Benefits of organisational whistleblowing
Whistleblowing is seen as a very effective tool to combat fraud. Indeed, in its 2016 ACFE Report to the Nations on Occupational Fraud and Abuse, the Association of Certified Fraud Examiners found that the most common detection method for fraud was tips (more than 40% of cases). The same report also states that companies with whistleblowing services, that include the possibility of anonymous reporting, suffer smaller losses from fraud.
Transparency International, Sweden, goes as far as saying that whistleblowing is the most effective tool for fighting corruption.
And yet, people still choose not to report suspected wrongdoing. Taking the step from observer to whistleblower is still an uncomfortable one. There are a number of factors that might get in the way: loyalty to the organisation or colleagues; uncertainty about what really constitutes a whistleblowing case; the suspicion that nothing will be done; and the fear of repercussion, are just a few.

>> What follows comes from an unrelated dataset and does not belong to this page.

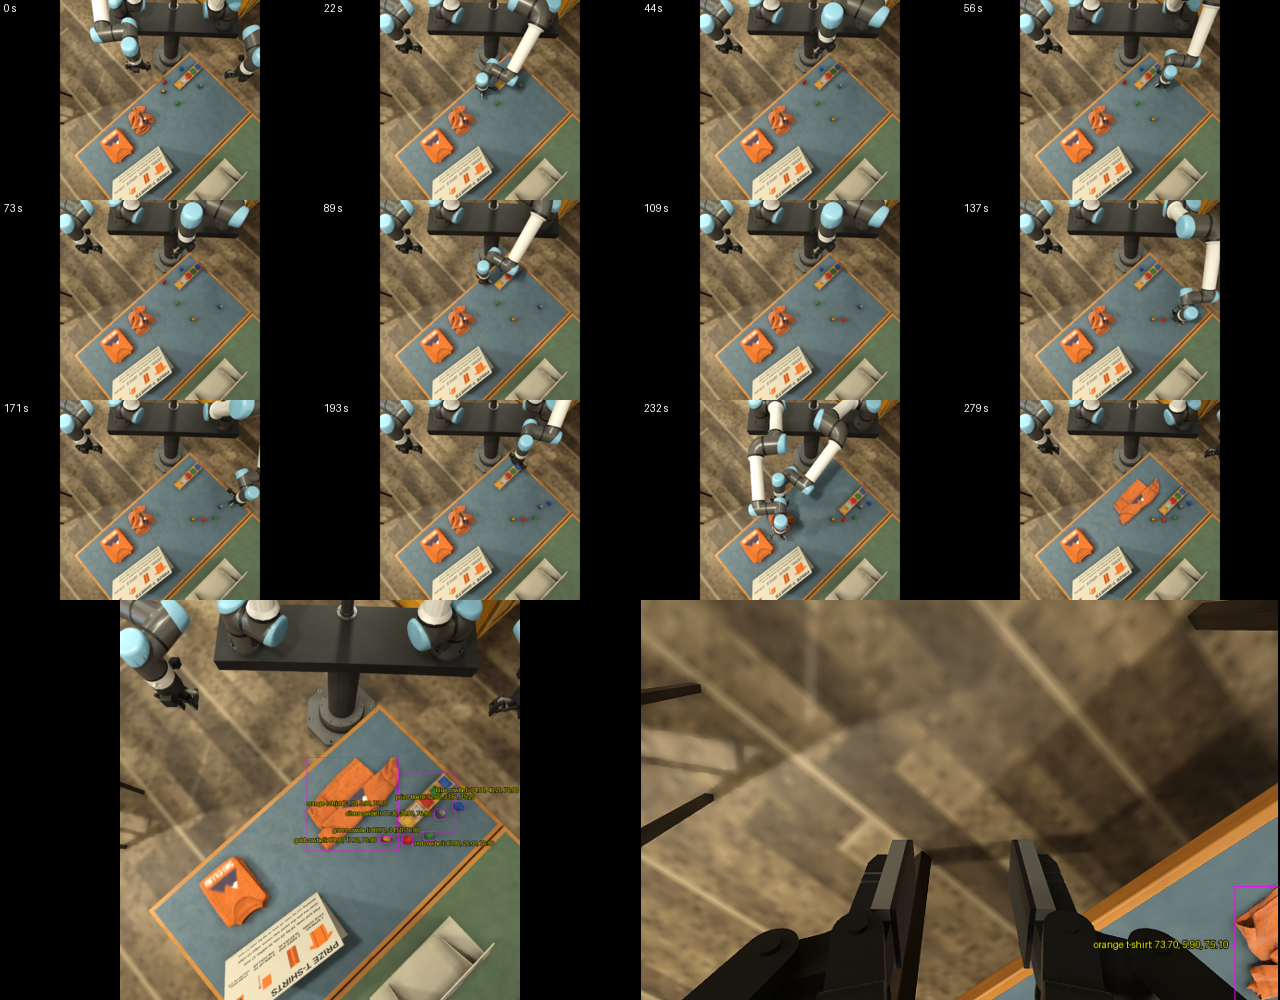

Government bodies around the world have recognised that corporate retaliation remains a real barrier to whistleblowing, and have introduced new regulations aimed at strengthening whistleblowing protection.
In this paper we will share the feedback we get from our customers on what benefits you and your organisation’s many stakeholders can expect from a whistleblowing system. We will also highlight the critical success factors for such a system that will ensure it is compliant, secure and used, when needed.
Of course, whistleblowing is not the sole response for fighting corruption and other serious irregularities. However, there’s no doubt that it is an effective preventive tool and an integral, reinforcing part in any organisation’s efforts to become an ethical and transparent brand.
It shows an organisation’s stakeholders that it is serious about enforcing its Code of Conduct and promoting a culture of compliance and the highest business ethics.